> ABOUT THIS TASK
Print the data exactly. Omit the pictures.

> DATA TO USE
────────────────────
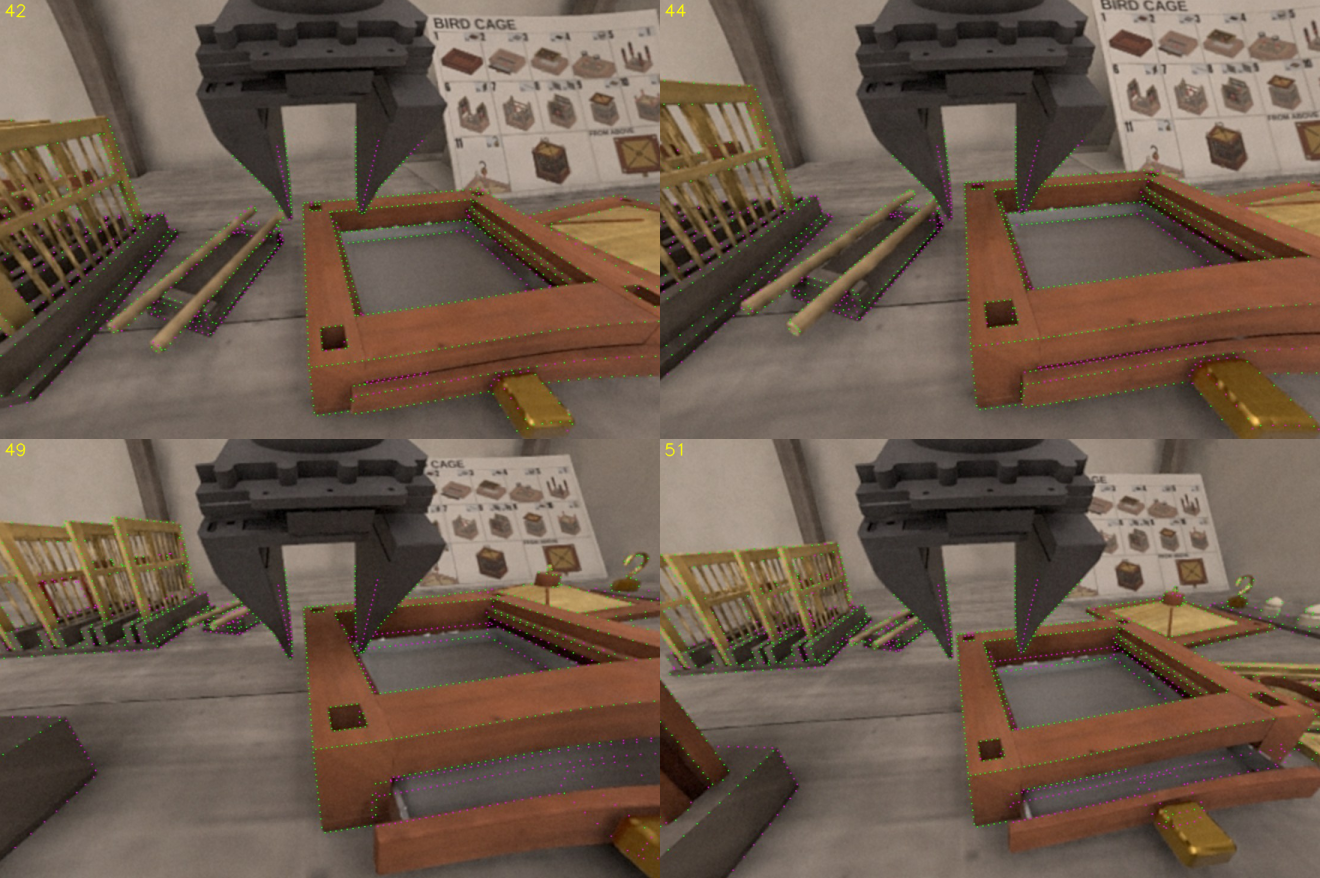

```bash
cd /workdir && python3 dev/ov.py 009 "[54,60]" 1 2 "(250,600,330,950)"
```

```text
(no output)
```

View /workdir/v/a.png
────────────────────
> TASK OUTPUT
```bash
cd /workdir && python3 dev/ov.py 009 "[54,60]" 1 2 "(250,600,330,950)"
```

```text
(no output)
```

View /workdir/v/a.png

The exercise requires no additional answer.